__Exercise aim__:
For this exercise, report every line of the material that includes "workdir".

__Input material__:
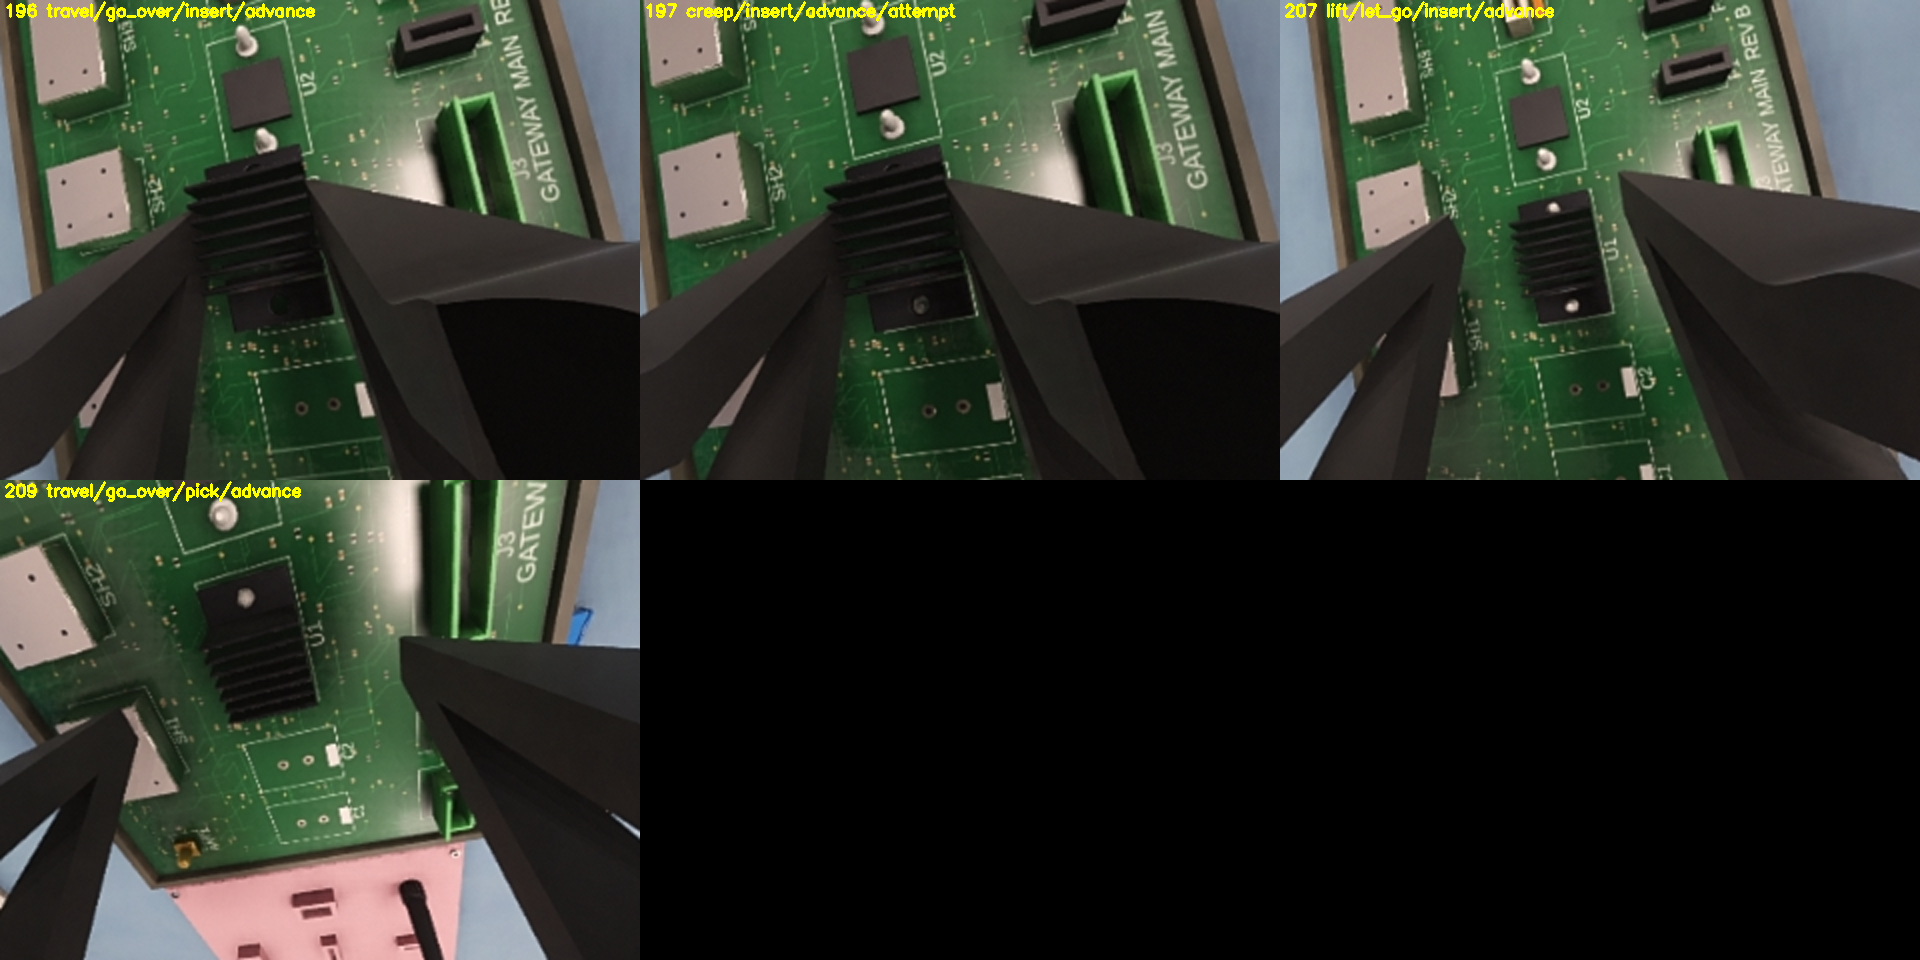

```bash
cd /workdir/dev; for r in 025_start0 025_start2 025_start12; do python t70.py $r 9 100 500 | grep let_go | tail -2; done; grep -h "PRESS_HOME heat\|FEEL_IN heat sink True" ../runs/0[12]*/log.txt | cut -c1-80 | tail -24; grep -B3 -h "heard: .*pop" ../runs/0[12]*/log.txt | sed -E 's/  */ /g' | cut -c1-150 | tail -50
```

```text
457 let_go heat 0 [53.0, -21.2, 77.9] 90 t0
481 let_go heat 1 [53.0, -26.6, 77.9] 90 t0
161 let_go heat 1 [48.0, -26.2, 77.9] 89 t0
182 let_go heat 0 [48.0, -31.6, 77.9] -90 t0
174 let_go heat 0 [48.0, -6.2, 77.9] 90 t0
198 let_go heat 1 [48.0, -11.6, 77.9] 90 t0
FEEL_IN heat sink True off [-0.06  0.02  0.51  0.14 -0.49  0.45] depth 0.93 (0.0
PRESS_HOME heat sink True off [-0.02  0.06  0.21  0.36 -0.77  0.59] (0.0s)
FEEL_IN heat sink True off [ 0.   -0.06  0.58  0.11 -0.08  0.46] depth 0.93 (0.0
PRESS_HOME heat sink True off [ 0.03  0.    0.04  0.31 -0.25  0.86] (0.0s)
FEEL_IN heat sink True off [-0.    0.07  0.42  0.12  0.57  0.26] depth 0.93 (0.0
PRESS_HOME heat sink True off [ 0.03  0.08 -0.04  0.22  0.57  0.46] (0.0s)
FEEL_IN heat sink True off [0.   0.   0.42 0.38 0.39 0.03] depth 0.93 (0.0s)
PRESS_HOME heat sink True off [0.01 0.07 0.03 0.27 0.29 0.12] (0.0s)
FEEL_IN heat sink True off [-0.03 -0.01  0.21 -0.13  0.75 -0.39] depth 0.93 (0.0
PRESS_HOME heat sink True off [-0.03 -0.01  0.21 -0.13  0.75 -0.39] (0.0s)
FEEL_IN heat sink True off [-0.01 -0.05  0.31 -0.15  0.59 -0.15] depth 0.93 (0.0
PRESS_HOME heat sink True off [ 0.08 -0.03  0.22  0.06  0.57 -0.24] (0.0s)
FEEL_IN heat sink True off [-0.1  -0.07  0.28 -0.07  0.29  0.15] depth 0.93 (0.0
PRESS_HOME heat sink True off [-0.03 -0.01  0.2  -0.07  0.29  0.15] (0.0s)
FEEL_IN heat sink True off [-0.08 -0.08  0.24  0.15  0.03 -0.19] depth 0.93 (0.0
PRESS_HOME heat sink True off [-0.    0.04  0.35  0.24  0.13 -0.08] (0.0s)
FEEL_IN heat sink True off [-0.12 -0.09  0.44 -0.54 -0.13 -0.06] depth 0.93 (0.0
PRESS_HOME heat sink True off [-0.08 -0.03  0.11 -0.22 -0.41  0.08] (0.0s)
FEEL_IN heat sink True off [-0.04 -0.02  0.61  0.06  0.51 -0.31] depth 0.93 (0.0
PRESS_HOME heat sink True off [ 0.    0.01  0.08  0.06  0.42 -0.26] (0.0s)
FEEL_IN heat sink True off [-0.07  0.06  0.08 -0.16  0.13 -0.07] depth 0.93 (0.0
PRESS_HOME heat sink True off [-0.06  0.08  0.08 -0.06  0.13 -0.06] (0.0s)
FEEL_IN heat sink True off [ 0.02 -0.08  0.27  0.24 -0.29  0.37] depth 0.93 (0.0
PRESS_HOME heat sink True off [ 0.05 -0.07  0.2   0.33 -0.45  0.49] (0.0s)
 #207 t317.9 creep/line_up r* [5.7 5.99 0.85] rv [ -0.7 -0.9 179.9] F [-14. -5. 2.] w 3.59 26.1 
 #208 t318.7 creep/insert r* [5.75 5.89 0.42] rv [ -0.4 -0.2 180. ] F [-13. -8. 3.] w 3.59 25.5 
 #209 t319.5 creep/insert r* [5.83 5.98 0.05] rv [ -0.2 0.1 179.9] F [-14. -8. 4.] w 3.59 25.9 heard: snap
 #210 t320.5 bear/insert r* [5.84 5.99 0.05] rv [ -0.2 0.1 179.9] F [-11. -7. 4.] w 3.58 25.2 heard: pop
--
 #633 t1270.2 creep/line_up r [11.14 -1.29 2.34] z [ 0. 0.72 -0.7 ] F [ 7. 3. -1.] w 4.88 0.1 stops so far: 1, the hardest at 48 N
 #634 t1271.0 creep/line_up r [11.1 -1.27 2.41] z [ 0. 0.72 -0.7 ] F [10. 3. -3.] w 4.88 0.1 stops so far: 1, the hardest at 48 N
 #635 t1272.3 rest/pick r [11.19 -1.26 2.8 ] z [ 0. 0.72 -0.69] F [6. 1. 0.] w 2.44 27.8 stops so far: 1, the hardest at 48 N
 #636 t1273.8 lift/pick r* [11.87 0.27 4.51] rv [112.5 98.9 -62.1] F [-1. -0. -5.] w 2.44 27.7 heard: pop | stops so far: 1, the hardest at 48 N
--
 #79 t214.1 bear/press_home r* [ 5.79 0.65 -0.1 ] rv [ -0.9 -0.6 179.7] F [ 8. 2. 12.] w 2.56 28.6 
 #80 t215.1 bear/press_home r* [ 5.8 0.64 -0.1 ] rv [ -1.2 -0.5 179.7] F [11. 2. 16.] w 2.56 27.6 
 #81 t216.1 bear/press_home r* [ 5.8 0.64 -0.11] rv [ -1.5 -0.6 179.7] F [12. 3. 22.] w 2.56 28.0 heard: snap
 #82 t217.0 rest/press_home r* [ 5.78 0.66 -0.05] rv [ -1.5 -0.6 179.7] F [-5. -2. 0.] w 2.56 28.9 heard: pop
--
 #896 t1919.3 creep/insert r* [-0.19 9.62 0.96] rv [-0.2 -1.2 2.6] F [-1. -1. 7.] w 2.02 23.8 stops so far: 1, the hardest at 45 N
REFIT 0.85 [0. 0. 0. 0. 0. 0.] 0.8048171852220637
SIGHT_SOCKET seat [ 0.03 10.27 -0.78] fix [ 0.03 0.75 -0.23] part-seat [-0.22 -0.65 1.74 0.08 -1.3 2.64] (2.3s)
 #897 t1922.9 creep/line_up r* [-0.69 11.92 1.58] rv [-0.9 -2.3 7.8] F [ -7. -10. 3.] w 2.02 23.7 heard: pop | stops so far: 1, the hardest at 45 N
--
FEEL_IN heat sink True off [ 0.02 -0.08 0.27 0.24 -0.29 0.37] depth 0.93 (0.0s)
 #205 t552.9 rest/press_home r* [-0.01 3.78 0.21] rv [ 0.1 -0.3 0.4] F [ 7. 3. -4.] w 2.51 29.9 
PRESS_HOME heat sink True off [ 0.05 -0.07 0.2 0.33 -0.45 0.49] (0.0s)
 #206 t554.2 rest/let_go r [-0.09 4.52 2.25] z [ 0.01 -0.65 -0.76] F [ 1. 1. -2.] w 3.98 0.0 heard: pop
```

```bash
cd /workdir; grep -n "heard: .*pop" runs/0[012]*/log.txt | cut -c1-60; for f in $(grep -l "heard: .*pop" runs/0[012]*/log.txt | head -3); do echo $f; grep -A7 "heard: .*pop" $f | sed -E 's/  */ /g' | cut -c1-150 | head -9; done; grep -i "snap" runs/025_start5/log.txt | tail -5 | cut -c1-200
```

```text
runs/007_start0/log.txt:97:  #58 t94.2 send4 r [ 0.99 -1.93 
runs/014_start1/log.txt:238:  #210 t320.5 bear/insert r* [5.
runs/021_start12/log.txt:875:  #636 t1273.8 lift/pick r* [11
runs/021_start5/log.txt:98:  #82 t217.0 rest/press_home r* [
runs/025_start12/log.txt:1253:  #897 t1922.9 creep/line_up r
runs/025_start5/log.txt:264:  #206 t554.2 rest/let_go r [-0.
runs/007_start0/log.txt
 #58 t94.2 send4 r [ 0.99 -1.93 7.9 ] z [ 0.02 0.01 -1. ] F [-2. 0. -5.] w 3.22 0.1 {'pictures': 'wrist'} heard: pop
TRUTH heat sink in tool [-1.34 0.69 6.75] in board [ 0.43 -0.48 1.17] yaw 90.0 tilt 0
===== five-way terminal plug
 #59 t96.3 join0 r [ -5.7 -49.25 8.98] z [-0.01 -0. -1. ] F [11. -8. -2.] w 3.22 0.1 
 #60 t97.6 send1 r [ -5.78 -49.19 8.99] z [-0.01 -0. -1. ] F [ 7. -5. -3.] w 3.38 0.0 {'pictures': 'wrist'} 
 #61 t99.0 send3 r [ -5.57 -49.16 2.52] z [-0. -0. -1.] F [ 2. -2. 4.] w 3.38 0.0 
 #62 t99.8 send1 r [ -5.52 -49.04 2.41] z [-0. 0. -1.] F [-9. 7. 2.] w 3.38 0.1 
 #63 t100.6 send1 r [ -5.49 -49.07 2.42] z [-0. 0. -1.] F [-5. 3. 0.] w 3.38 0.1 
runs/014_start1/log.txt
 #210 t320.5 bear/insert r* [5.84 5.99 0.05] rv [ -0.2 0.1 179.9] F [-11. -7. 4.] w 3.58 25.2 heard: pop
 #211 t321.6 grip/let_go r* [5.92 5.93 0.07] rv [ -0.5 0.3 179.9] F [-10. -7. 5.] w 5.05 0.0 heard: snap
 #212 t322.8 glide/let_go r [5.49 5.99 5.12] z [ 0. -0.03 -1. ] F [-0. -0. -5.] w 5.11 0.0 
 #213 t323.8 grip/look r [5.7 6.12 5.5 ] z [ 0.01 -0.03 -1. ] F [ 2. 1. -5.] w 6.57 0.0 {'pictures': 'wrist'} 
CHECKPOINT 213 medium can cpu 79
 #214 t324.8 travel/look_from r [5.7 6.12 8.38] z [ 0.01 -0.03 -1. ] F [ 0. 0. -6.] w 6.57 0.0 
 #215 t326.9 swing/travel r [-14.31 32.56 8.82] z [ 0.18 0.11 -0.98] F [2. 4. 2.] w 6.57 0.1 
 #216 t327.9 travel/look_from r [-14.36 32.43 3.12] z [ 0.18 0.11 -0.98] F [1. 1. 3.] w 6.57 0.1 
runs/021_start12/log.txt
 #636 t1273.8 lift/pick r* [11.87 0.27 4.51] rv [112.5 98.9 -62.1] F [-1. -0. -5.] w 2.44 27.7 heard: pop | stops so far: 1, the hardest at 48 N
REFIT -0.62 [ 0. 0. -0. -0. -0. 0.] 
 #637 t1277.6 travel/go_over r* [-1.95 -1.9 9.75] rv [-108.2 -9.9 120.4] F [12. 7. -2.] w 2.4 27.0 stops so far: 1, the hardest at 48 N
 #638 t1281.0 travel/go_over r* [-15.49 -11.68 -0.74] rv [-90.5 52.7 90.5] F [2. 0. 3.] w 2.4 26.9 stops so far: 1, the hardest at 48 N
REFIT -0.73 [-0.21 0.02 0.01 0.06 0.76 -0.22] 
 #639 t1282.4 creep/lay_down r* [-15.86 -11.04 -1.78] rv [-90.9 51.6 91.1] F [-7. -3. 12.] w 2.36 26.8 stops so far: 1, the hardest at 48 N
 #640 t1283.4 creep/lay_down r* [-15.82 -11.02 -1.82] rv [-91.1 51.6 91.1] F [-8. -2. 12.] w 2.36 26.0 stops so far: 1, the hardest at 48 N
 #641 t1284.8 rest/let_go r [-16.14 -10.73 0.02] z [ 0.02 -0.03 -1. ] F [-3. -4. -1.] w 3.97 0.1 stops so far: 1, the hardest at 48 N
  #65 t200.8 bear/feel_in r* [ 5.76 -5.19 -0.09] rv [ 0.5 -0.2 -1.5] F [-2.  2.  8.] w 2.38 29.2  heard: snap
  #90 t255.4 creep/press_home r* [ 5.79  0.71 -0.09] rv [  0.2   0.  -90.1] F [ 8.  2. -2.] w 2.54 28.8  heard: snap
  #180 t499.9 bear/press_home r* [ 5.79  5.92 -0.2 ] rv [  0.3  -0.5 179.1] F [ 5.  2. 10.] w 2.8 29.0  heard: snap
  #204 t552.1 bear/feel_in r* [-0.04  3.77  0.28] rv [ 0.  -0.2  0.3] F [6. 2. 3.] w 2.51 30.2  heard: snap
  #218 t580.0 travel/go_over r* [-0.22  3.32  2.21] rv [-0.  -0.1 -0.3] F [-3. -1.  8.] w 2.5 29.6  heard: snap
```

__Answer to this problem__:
cd /workdir/dev; for r in 025_start0 025_start2 025_start12; do python t70.py $r 9 100 500 | grep let_go | tail -2; done; grep -h "PRESS_HOME heat\|FEEL_IN heat sink True" ../runs/0[12]*/log.txt | cut -c1-80 | tail -24; grep -B3 -h "heard: .*pop" ../runs/0[12]*/log.txt | sed -E 's/  */ /g' | cut -c1-150 | tail -50
cd /workdir; grep -n "heard: .*pop" runs/0[012]*/log.txt | cut -c1-60; for f in $(grep -l "heard: .*pop" runs/0[012]*/log.txt | head -3); do echo $f; grep -A7 "heard: .*pop" $f | sed -E 's/  */ /g' | cut -c1-150 | head -9; done; grep -i "snap" runs/025_start5/log.txt | tail -5 | cut -c1-200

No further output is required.